Intitulé de l'offre : Ingénieur de recherche CDD (H/F): repliement du génome 3D et paramutation chez les plants
Référence : UPR2357-STEGRO-004
Nombre de Postes : 1
Lieu de travail : STRASBOURG
Date de publication : lundi 15 septembre 2025
Type de contrat : IT en contrat CDD
Durée du contrat : 24 mois
Date d'embauche prévue : 3 novembre 2025
Quotité de travail : Complet
Rémunération : à partir de 3175,08 € brut mensuel (selon expérience)
Niveau d'études souhaité : Doctorat
Expérience souhaitée : 1 à 4 années
BAP : A - Sciences du vivant, de la terre et de l'environnement
Emploi type : Ingenieure ou ingenieur biologiste en laboratoire
En tant qu'organismes sessiles, les plantes sont exposées à divers stress environnementaux nécessitant des réponses physiologiques, cellulaires et nucléaires. L'un des facteurs de stress est constitué des composantes ultraviolettes de la lumière solaire, spécifiquement les UV-A et UV-B, qui posent des défis pour de nombreux organismes. Ces rayons UV peuvent pénétrer les tissus eucaryotes et affecter directement l'intégrité du génome en causant des lésions de l'ADN. Au sein d'un consortium étudiant divers aspects de la réponse nucléaire à l'irradiation UV, l'objectif est d'étudier comment le repliement 3D de la chromatine est affecté par le stress induit par les UV et comment y répondre.

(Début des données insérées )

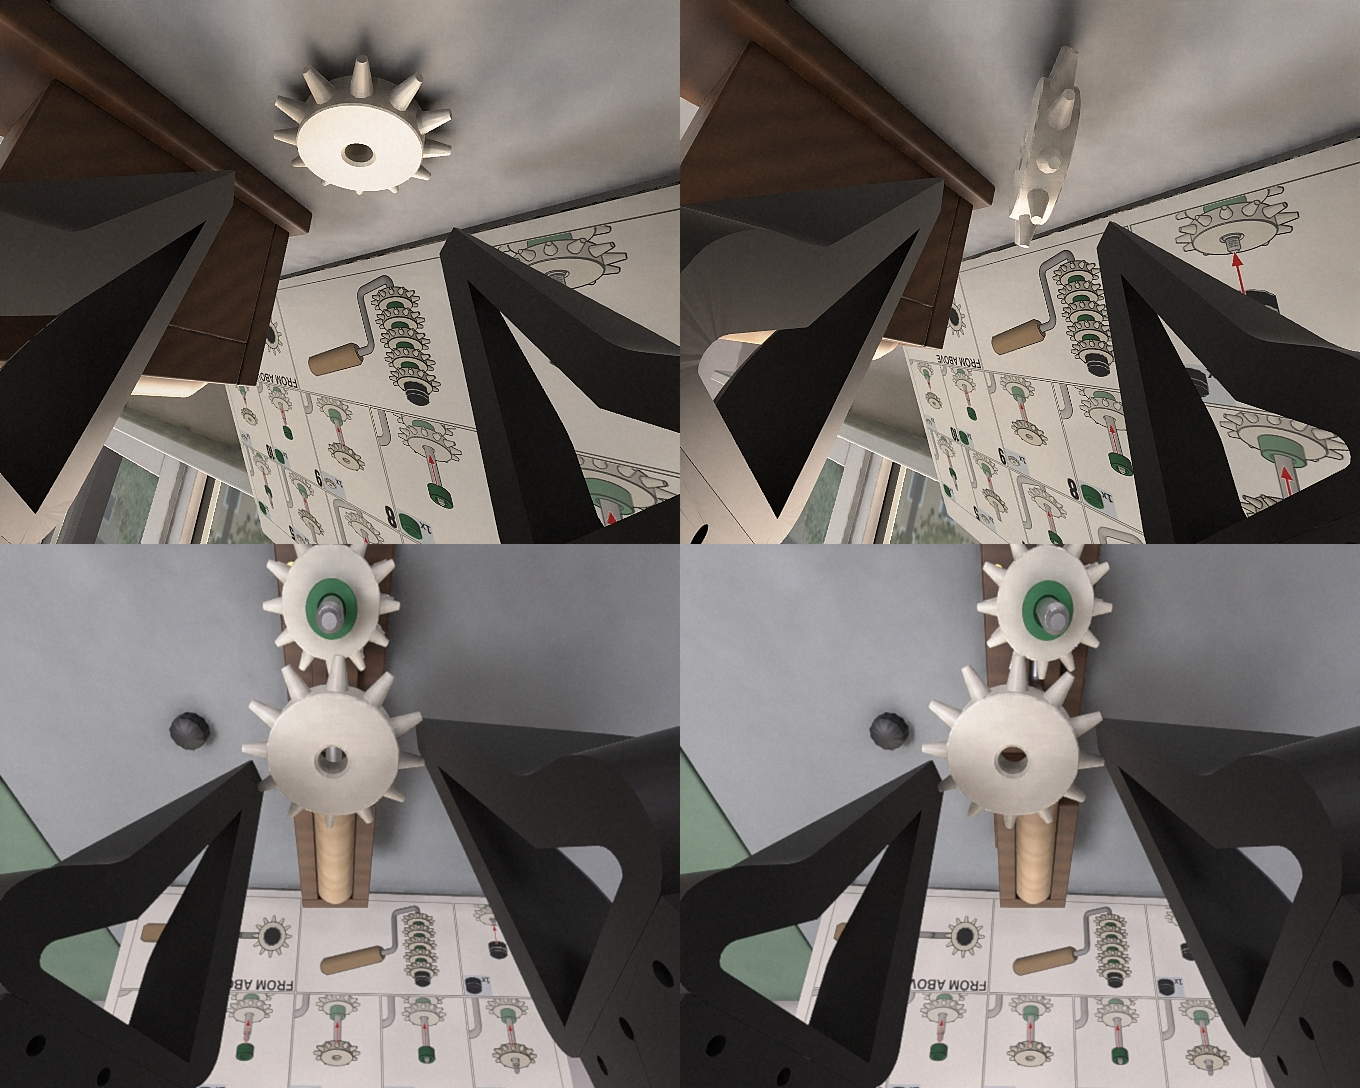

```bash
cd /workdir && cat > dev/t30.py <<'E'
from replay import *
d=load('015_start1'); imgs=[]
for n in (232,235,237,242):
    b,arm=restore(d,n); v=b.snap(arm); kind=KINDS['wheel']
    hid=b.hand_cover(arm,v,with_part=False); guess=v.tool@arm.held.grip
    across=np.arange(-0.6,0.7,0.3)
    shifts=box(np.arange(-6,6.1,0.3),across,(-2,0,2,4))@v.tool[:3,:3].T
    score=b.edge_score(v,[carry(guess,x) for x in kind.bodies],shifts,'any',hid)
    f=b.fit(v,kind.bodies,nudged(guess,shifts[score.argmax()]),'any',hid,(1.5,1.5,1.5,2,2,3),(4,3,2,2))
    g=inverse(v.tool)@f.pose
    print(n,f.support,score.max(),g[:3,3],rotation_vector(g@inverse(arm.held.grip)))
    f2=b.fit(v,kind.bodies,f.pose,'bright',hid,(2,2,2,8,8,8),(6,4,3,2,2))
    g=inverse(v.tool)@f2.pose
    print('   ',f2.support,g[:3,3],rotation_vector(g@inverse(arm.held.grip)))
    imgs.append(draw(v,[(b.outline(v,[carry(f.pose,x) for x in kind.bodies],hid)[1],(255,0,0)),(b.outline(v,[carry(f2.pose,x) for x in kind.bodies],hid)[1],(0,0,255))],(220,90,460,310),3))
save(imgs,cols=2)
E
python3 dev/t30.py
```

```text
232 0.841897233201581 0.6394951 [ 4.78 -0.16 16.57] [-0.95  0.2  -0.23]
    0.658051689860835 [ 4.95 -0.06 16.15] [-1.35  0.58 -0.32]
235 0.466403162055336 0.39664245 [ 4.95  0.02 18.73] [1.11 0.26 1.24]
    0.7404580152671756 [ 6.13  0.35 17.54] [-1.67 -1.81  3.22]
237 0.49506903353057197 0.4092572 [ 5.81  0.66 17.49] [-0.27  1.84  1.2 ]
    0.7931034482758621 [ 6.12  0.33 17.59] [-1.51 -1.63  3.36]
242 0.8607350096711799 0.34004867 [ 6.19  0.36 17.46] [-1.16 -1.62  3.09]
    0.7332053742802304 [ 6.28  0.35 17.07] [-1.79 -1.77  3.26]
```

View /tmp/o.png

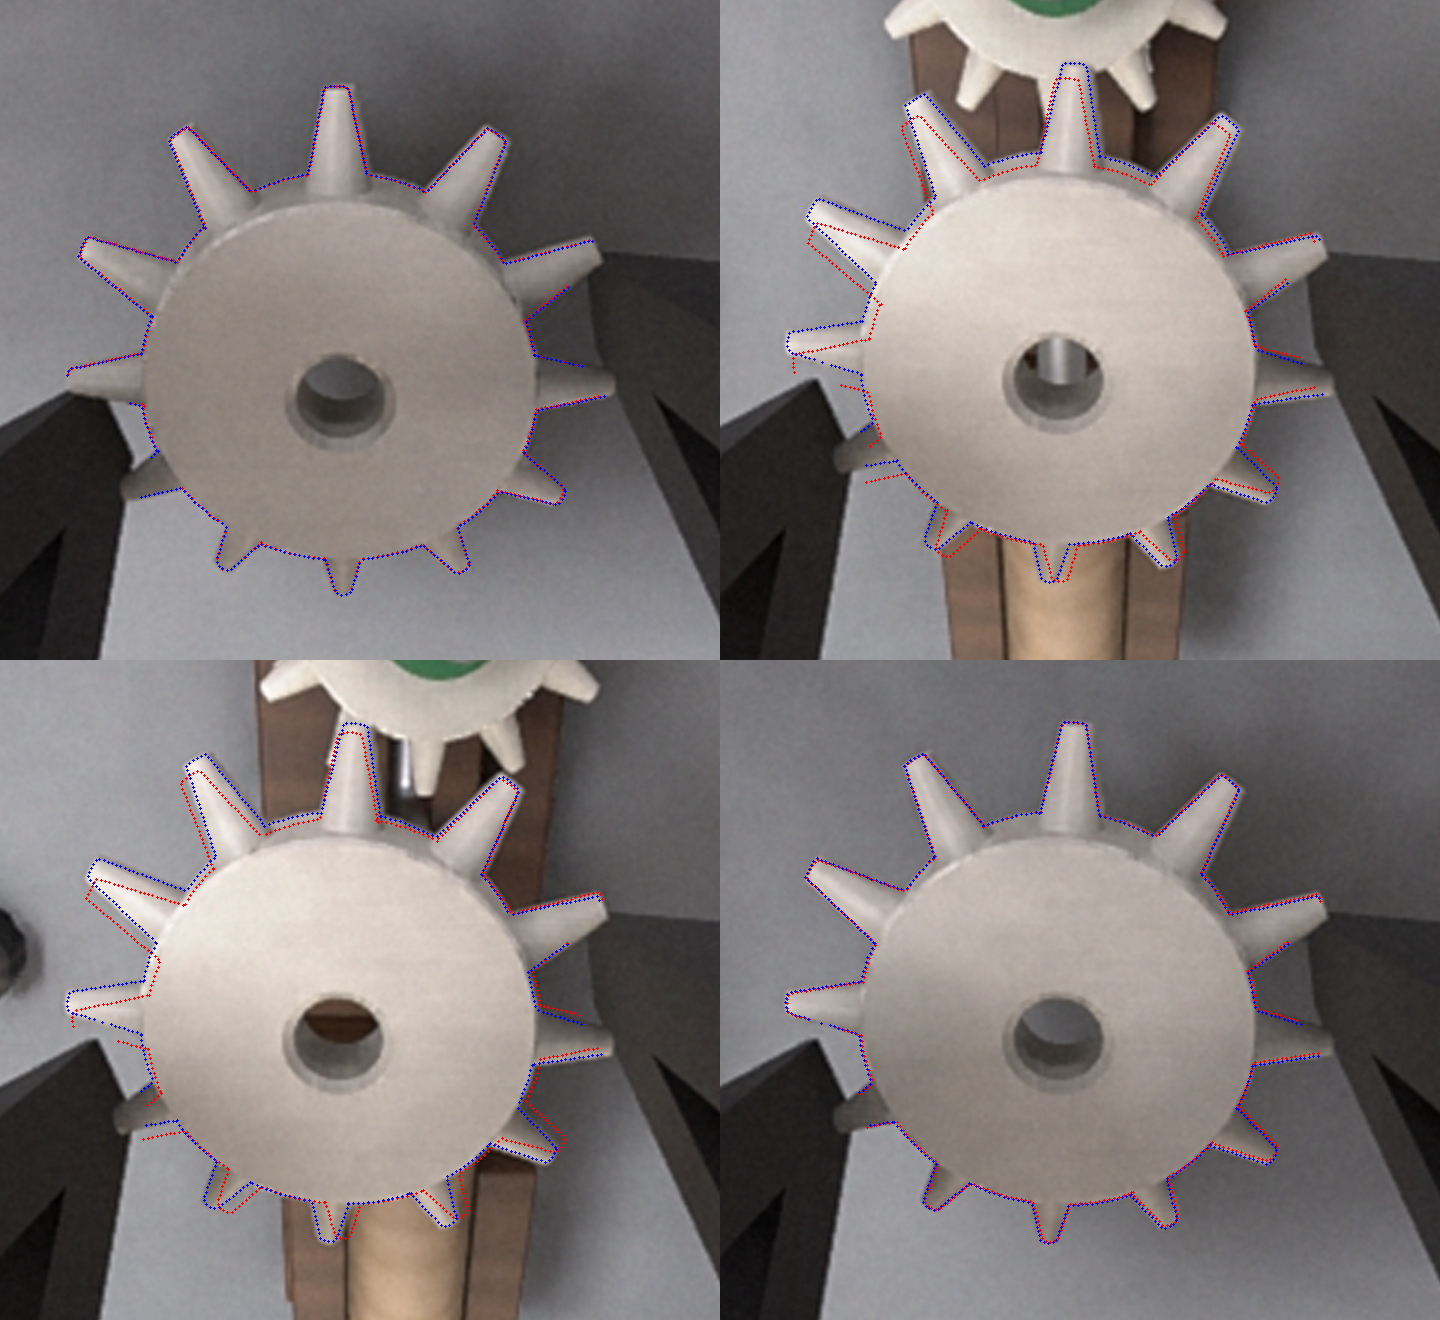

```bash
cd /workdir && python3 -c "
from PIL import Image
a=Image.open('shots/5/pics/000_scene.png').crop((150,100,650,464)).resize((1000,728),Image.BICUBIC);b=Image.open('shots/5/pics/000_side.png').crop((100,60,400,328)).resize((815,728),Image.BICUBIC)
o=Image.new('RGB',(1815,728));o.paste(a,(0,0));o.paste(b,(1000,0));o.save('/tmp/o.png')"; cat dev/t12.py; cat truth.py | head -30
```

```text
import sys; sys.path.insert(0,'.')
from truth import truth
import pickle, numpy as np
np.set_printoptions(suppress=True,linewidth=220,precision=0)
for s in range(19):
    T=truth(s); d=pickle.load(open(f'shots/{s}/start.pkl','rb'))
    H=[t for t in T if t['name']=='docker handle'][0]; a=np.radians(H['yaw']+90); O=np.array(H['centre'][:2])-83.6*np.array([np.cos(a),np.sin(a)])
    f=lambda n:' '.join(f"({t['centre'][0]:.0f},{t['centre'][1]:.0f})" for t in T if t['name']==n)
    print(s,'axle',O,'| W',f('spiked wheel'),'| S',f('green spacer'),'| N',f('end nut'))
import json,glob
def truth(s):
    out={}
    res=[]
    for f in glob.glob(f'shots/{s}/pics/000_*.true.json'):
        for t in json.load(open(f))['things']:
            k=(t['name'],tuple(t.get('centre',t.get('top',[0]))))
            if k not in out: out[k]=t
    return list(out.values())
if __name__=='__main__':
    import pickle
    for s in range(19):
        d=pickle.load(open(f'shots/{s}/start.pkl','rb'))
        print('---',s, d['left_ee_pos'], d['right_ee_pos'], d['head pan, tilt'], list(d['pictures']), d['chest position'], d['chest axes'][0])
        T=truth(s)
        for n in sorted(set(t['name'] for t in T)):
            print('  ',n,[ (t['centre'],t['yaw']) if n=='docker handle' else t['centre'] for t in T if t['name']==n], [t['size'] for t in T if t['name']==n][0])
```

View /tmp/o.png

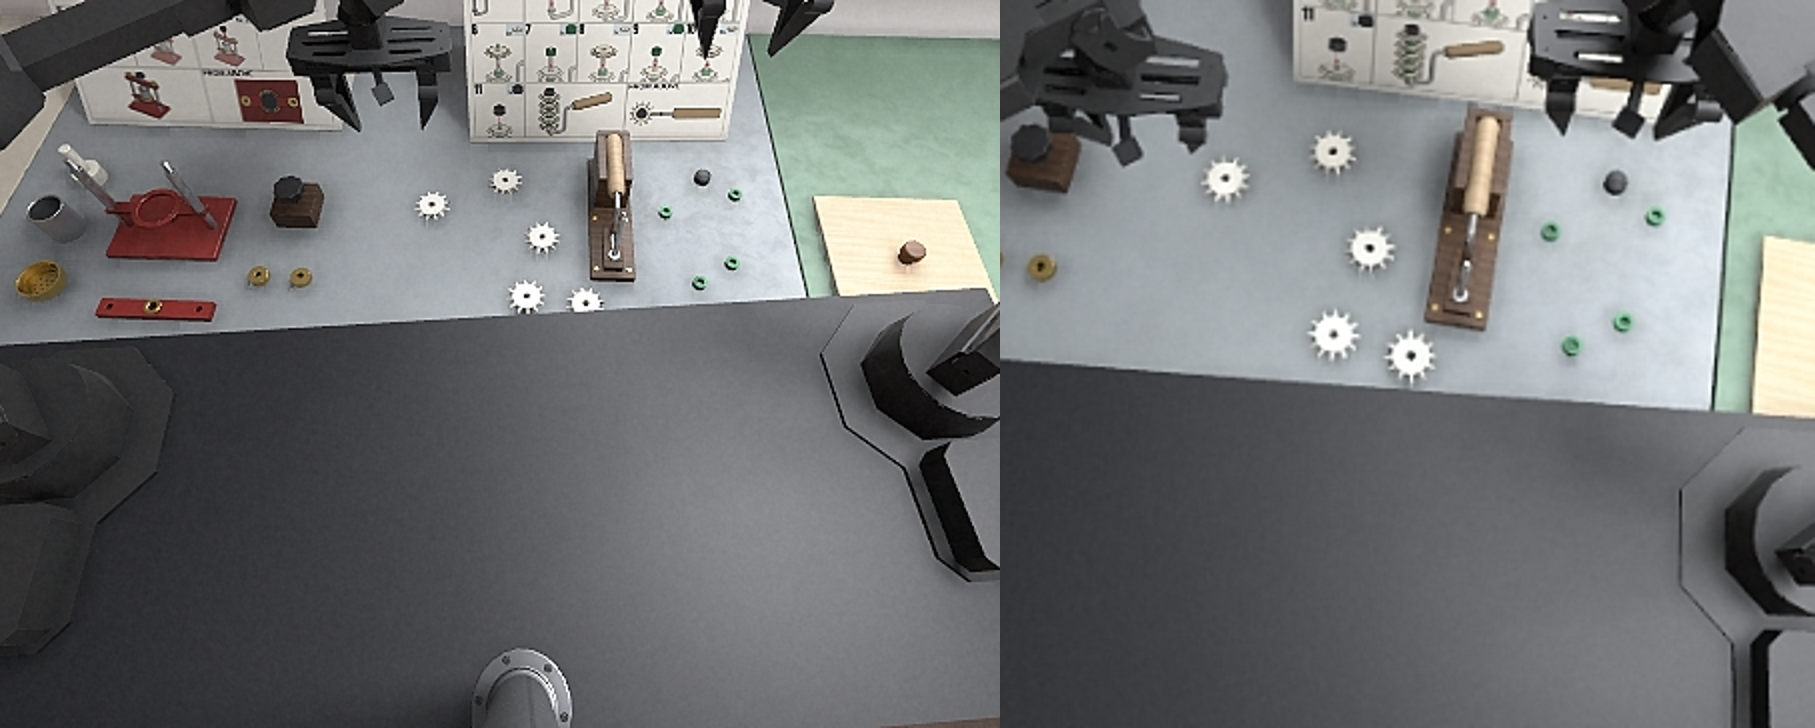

Nous nous intéressons non seulement à la manière dont l'irradiation UV peut altérer les motifs de repliement 3D dans les noyaux d'Arabidopsis thaliana, mais aussi à la question de savoir si certaines caractéristiques du repliement 3D de la chromatine peuvent atténuer les effets nocifs de l'irradiation UV.
Pour ce projet de recherche, nous utiliserons une large gamme d'outils en génomique, biologie moléculaire et bio-informatique. Le projet inclura la réalisation de plusieurs expériences Hi-C sous différents régimes lumineux, stades de développement et contextes génétiques. Compte tenu de la grande quantité de données collectées, un second accent de ce projet sera mis sur la formation de l'ingénieur de recherche (H/F) aux outils bio-informatiques et leur exécution ultérieure. Cela permettra l'analyse des données Hi-C et leur intégration avec d'autres ensembles de données epigenomiques obtenus par le consortium. En parallèle, la personne retenue est invitée à s'engager dans un projet secondaire aligné sur les axes de recherche de l'équipe.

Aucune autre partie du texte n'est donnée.